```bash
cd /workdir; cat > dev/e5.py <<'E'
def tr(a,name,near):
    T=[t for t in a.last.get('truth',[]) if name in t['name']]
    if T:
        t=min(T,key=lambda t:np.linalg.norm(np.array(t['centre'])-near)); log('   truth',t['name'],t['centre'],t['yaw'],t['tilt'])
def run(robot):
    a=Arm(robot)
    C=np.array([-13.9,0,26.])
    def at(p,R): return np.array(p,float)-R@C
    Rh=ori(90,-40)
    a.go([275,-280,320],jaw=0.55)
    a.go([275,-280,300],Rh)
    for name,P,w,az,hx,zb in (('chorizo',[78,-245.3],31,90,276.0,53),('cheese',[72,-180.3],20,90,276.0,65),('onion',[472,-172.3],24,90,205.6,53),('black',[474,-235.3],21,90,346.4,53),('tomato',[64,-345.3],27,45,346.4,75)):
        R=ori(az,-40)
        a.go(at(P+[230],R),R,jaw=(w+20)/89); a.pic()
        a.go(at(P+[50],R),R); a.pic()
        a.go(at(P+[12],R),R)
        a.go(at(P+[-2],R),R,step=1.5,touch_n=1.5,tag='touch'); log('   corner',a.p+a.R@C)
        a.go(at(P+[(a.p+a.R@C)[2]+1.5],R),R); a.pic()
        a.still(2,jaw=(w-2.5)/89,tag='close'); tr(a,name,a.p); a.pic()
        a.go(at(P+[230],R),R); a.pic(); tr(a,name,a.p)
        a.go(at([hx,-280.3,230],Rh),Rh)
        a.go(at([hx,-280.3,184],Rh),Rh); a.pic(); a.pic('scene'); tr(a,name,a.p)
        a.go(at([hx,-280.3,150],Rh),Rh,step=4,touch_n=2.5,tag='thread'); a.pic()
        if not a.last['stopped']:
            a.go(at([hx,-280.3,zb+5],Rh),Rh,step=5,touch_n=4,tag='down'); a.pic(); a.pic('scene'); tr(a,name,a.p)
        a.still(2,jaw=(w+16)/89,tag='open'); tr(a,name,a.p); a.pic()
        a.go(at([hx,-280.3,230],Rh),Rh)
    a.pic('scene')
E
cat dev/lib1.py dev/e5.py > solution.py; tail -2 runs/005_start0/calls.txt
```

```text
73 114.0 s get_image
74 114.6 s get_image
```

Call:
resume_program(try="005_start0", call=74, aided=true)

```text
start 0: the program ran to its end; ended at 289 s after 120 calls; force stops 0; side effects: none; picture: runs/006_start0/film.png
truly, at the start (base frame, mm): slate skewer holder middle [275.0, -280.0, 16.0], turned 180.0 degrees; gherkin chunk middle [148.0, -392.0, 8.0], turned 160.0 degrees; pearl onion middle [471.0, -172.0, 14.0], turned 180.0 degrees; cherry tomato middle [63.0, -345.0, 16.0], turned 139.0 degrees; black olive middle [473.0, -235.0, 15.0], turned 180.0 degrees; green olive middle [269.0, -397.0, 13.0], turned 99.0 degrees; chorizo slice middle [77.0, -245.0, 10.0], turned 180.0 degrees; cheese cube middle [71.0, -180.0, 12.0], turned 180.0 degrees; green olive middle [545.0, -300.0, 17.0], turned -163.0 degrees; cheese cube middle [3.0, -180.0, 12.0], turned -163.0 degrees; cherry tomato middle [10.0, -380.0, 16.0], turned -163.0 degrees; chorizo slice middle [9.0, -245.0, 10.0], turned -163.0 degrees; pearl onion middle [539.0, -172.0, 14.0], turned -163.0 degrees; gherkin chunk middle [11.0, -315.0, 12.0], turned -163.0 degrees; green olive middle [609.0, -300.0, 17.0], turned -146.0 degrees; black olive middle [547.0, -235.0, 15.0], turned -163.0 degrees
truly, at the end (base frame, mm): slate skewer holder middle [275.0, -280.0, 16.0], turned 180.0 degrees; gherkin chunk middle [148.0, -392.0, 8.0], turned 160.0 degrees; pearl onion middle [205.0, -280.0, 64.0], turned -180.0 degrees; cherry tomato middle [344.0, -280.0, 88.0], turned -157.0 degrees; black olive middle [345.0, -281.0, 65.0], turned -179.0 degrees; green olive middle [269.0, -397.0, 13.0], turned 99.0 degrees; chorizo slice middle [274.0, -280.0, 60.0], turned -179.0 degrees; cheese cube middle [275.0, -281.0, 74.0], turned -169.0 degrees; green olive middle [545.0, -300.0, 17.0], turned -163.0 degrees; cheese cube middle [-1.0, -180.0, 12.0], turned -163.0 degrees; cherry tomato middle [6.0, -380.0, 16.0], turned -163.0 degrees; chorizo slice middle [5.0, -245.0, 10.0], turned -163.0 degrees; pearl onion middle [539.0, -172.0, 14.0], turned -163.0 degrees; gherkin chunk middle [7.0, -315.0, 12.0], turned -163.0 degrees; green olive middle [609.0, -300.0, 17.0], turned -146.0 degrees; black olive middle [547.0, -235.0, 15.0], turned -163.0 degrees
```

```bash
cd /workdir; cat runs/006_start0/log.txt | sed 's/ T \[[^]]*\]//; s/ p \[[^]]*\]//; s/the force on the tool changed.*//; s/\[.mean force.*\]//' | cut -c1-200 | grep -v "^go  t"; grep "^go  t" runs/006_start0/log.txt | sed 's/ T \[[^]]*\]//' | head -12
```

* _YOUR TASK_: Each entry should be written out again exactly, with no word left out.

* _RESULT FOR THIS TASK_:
```bash
cd /workdir; cat > dev/e5.py <<'E'
def tr(a,name,near):
    T=[t for t in a.last.get('truth',[]) if name in t['name']]
    if T:
        t=min(T,key=lambda t:np.linalg.norm(np.array(t['centre'])-near)); log('   truth',t['name'],t['centre'],t['yaw'],t['tilt'])
def run(robot):
    a=Arm(robot)
    C=np.array([-13.9,0,26.])
    def at(p,R): return np.array(p,float)-R@C
    Rh=ori(90,-40)
    a.go([275,-280,320],jaw=0.55)
    a.go([275,-280,300],Rh)
    for name,P,w,az,hx,zb in (('chorizo',[78,-245.3],31,90,276.0,53),('cheese',[72,-180.3],20,90,276.0,65),('onion',[472,-172.3],24,90,205.6,53),('black',[474,-235.3],21,90,346.4,53),('tomato',[64,-345.3],27,45,346.4,75)):
        R=ori(az,-40)
        a.go(at(P+[230],R),R,jaw=(w+20)/89); a.pic()
        a.go(at(P+[50],R),R); a.pic()
        a.go(at(P+[12],R),R)
        a.go(at(P+[-2],R),R,step=1.5,touch_n=1.5,tag='touch'); log('   corner',a.p+a.R@C)
        a.go(at(P+[(a.p+a.R@C)[2]+1.5],R),R); a.pic()
        a.still(2,jaw=(w-2.5)/89,tag='close'); tr(a,name,a.p); a.pic()
        a.go(at(P+[230],R),R); a.pic(); tr(a,name,a.p)
        a.go(at([hx,-280.3,230],Rh),Rh)
        a.go(at([hx,-280.3,184],Rh),Rh); a.pic(); a.pic('scene'); tr(a,name,a.p)
        a.go(at([hx,-280.3,150],Rh),Rh,step=4,touch_n=2.5,tag='thread'); a.pic()
        if not a.last['stopped']:
            a.go(at([hx,-280.3,zb+5],Rh),Rh,step=5,touch_n=4,tag='down'); a.pic(); a.pic('scene'); tr(a,name,a.p)
        a.still(2,jaw=(w+16)/89,tag='open'); tr(a,name,a.p); a.pic()
        a.go(at([hx,-280.3,230],Rh),Rh)
    a.pic('scene')
E
cat dev/lib1.py dev/e5.py > solution.py; tail -2 runs/005_start0/calls.txt
```

```text
73 114.0 s get_image
74 114.6 s get_image
```

Call:
resume_program(try="005_start0", call=74, aided=true)

```text
start 0: the program ran to its end; ended at 289 s after 120 calls; force stops 0; side effects: none; picture: runs/006_start0/film.png
truly, at the start (base frame, mm): slate skewer holder middle [275.0, -280.0, 16.0], turned 180.0 degrees; gherkin chunk middle [148.0, -392.0, 8.0], turned 160.0 degrees; pearl onion middle [471.0, -172.0, 14.0], turned 180.0 degrees; cherry tomato middle [63.0, -345.0, 16.0], turned 139.0 degrees; black olive middle [473.0, -235.0, 15.0], turned 180.0 degrees; green olive middle [269.0, -397.0, 13.0], turned 99.0 degrees; chorizo slice middle [77.0, -245.0, 10.0], turned 180.0 degrees; cheese cube middle [71.0, -180.0, 12.0], turned 180.0 degrees; green olive middle [545.0, -300.0, 17.0], turned -163.0 degrees; cheese cube middle [3.0, -180.0, 12.0], turned -163.0 degrees; cherry tomato middle [10.0, -380.0, 16.0], turned -163.0 degrees; chorizo slice middle [9.0, -245.0, 10.0], turned -163.0 degrees; pearl onion middle [539.0, -172.0, 14.0], turned -163.0 degrees; gherkin chunk middle [11.0, -315.0, 12.0], turned -163.0 degrees; green olive middle [609.0, -300.0, 17.0], turned -146.0 degrees; black olive middle [547.0, -235.0, 15.0], turned -163.0 degrees
truly, at the end (base frame, mm): slate skewer holder middle [275.0, -280.0, 16.0], turned 180.0 degrees; gherkin chunk middle [148.0, -392.0, 8.0], turned 160.0 degrees; pearl onion middle [205.0, -280.0, 64.0], turned -180.0 degrees; cherry tomato middle [344.0, -280.0, 88.0], turned -157.0 degrees; black olive middle [345.0, -281.0, 65.0], turned -179.0 degrees; green olive middle [269.0, -397.0, 13.0], turned 99.0 degrees; chorizo slice middle [274.0, -280.0, 60.0], turned -179.0 degrees; cheese cube middle [275.0, -281.0, 74.0], turned -169.0 degrees; green olive middle [545.0, -300.0, 17.0], turned -163.0 degrees; cheese cube middle [-1.0, -180.0, 12.0], turned -163.0 degrees; cherry tomato middle [6.0, -380.0, 16.0], turned -163.0 degrees; chorizo slice middle [5.0, -245.0, 10.0], turned -163.0 degrees; pearl onion middle [539.0, -172.0, 14.0], turned -163.0 degrees; gherkin chunk middle [7.0, -315.0, 12.0], turned -163.0 degrees; green olive middle [609.0, -300.0, 17.0], turned -146.0 degrees; black olive middle [547.0, -235.0, 15.0], turned -163.0 degrees
```

```bash
cd /workdir; cat runs/006_start0/log.txt | sed 's/ T \[[^]]*\]//; s/ p \[[^]]*\]//; s/the force on the tool changed.*//; s/\[.mean force.*\]//' | cut -c1-200 | grep -v "^go  t"; grep "^go  t" runs/006_start0/log.txt | sed 's/ T \[[^]]*\]//' | head -12
```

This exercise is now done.